In other words, your work isn't done when the program works and makes the customer happy. It's done when other developers can read it. Otherwise you can't continue making the program work and make the customer happy.


I second this. Legible code is second only to functional code. Anything else is gravy.


It's not always 10:1, but it seems to be a good average. This happened to me numerous times — I sometimes start with a quick and dirty solution for my problem, then refine and refine until I'm happy with the result, the performance, the code looks beautiful and then I'm like “heck, it's only 100 lines and it took me a week”. In more pathologic cases, I've spent a week just thinking about it, and then I started writing code.

I'm programming for 20 years and I still can't provide good ETA-s for non-trivial problems.


> I still can't provide good ETA-s for non-trivial problems.

Well, that's why they are non-trivial problems. Don't be too hard on yourself ;)


Exactly; you can only provide a more accurate estimation if you know all the details and the exact implementation and how fast you can type, and even there you have to take at least a 30% margin either way.

You can only be 100% accurate when it's done. Here's a chart: https://cdn-images-1.medium.com/max/1600/1*hS2GObQarMYhamPeV.... Basically, the closer you are to done, the more accurate your estimation will be.


To go even further on that point - the chart itself seems overly optimistic. +-40% of estimate after product design? +-10% of estimate after design spec?! Countless number of times I have seen detailed design specs completely thrown out of whack by new engineering, process or business revelations/insights. Human thought is iterative - most people can imagine at most 80% of the future/product/design possibilities.


Yeah this sucked to read... 10 years into programming and I thought pretty soon I'd be able to figure this stuff out on the 1st or second go...

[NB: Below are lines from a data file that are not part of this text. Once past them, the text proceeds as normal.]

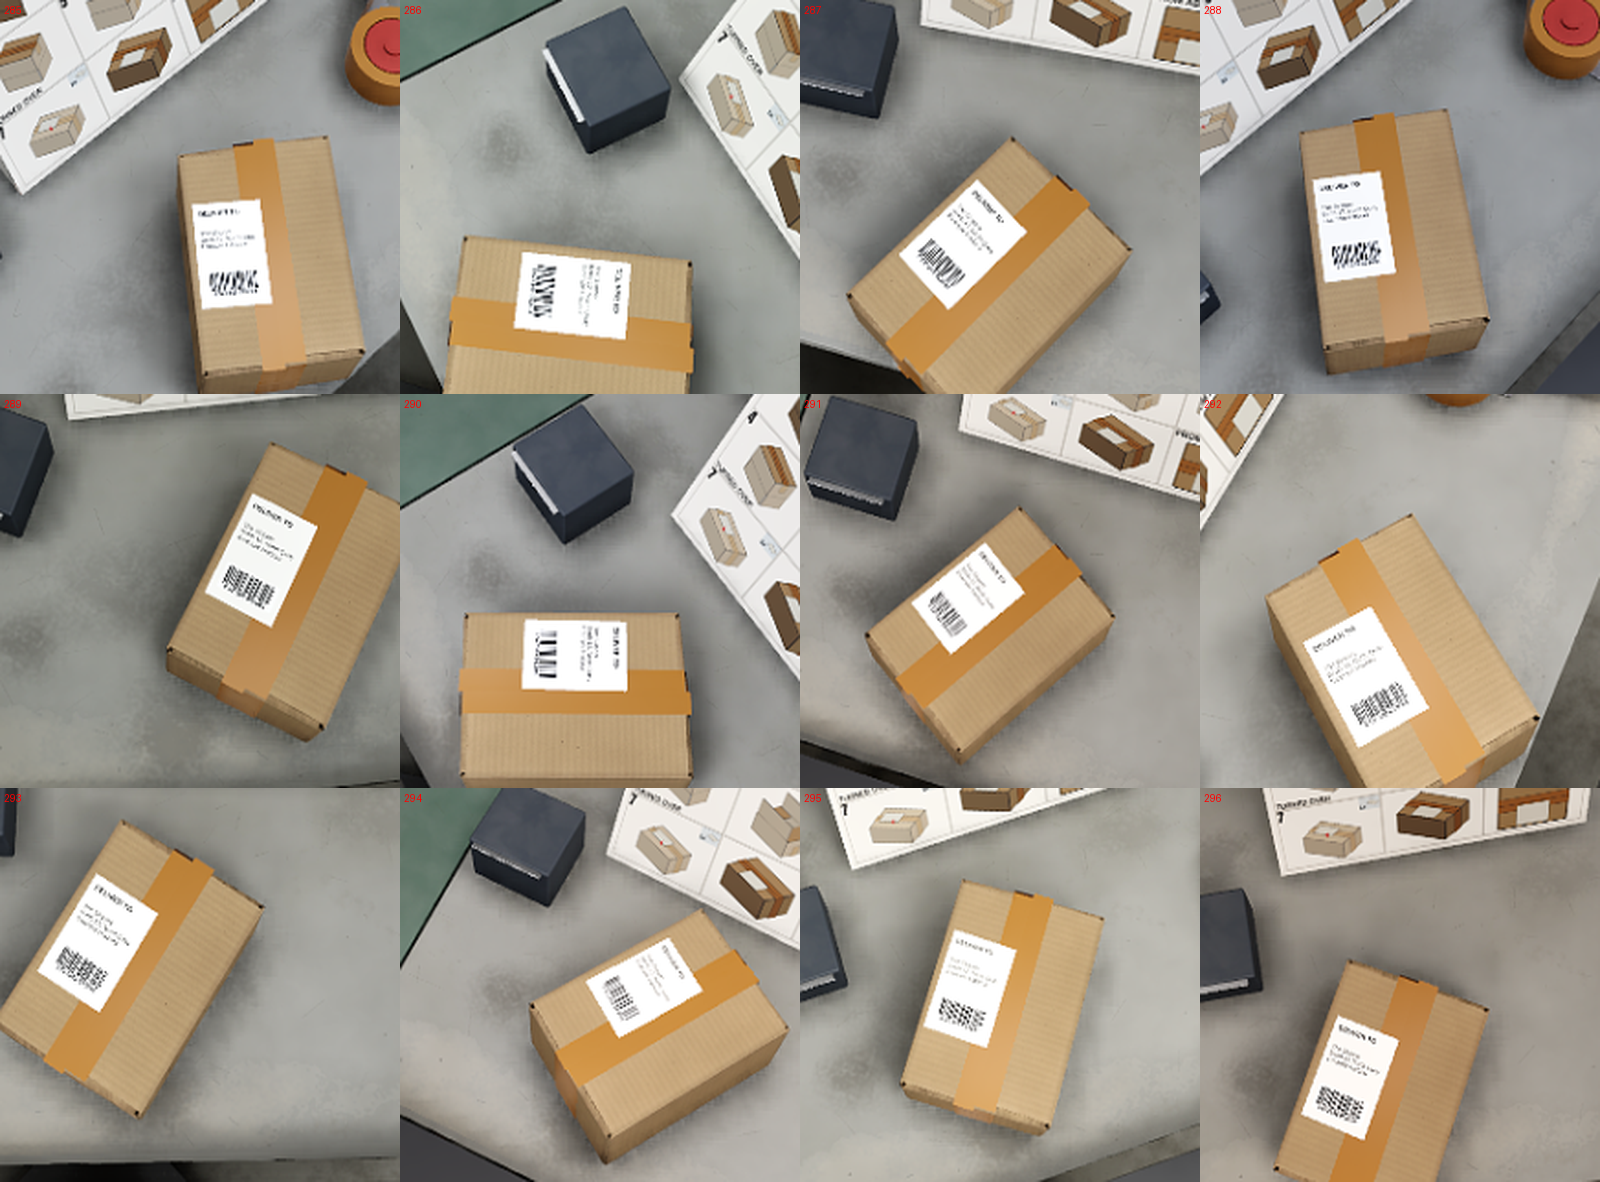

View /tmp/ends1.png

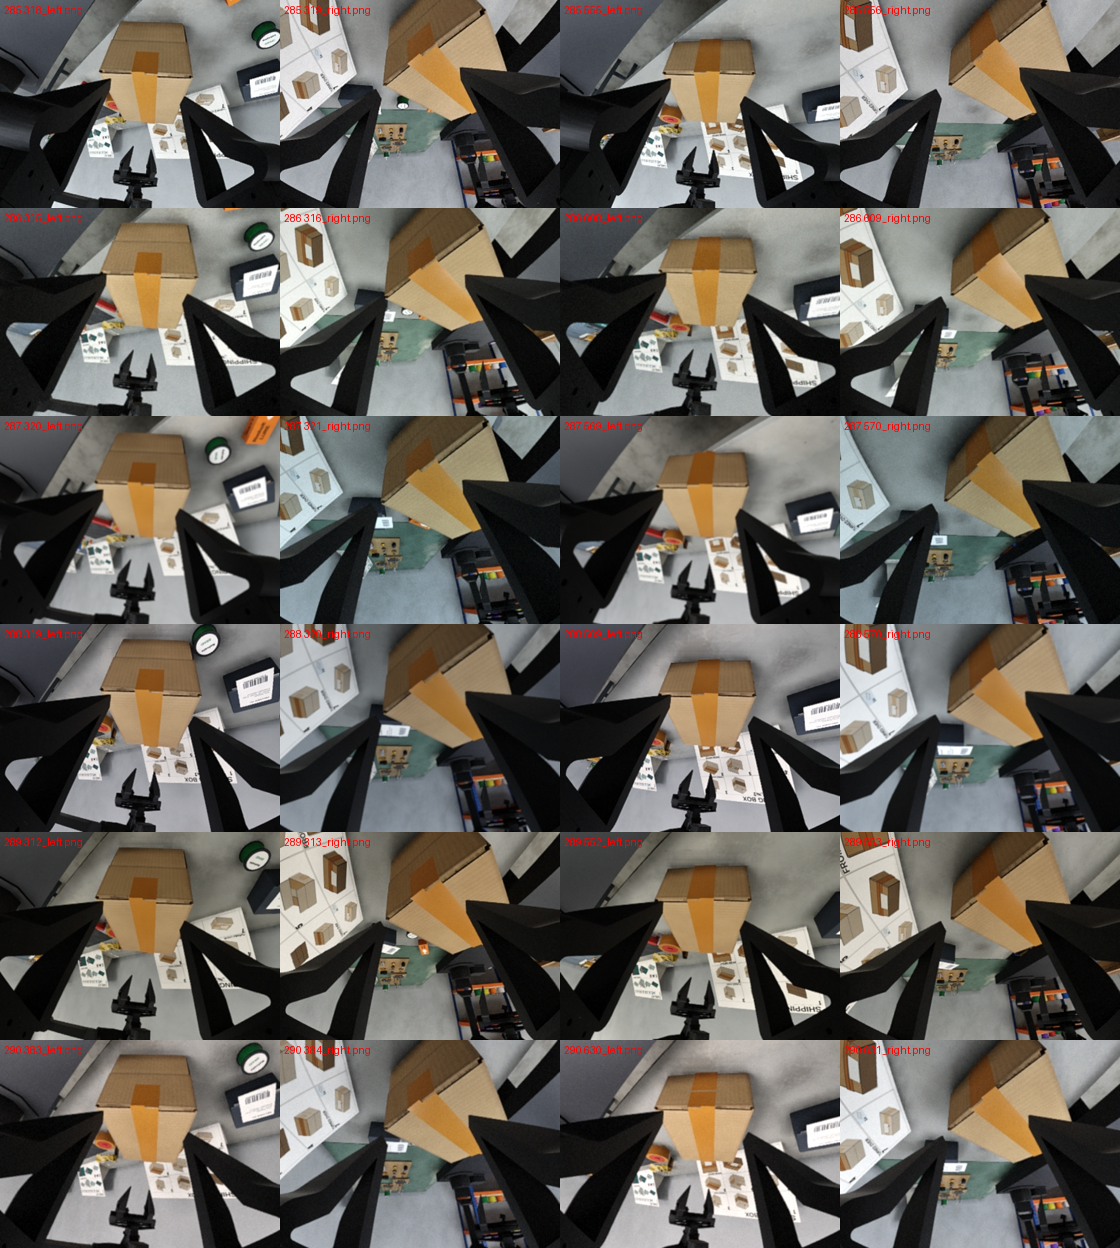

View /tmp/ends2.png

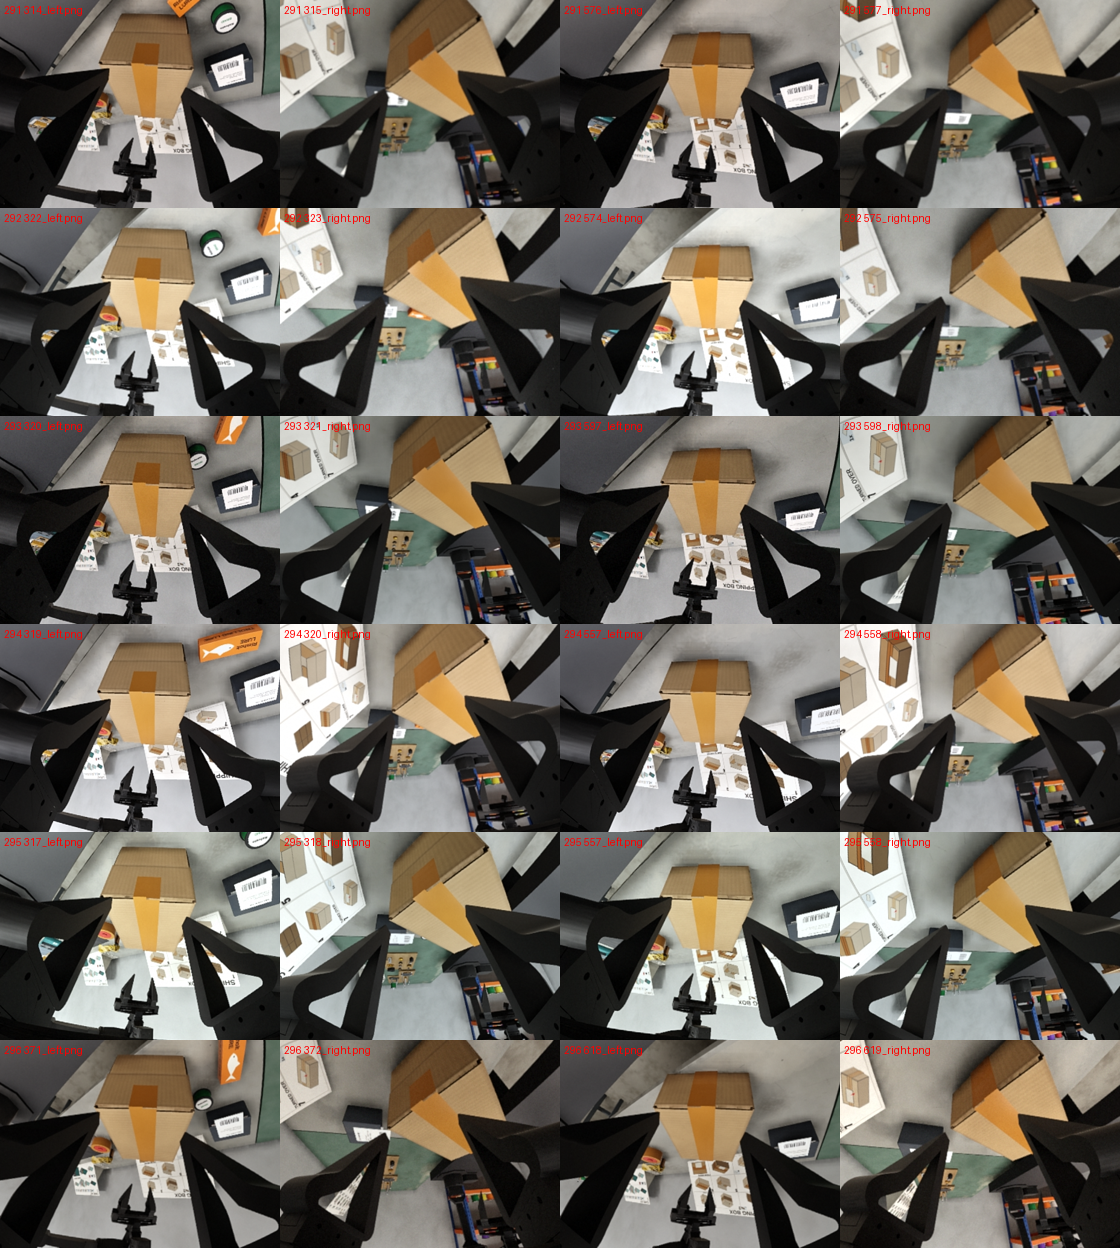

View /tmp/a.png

Yeah the ratio 10:1 seems reasonable from my experience, and the order-of-magnitude difference is consistent with the 80:20 rule of software engineering that states that the last 20% of work on a project take as much time as the first 80% of the work.

There is a really cool tool called `gource` http://gource.io/ that allows you to visualize the changes in version control systems like git and hg. I highly recommend you try it on some of your projects---it can help you see who did what. I bet you'll find some surprising things when you watch the history of the project... which parts were done first, which things are new, etc. Is there a genius colleague on your team that wrote the whole thing? Who are your colleagues with good work ethic that consistently push solid bugfix commits and refactoring all over the code base?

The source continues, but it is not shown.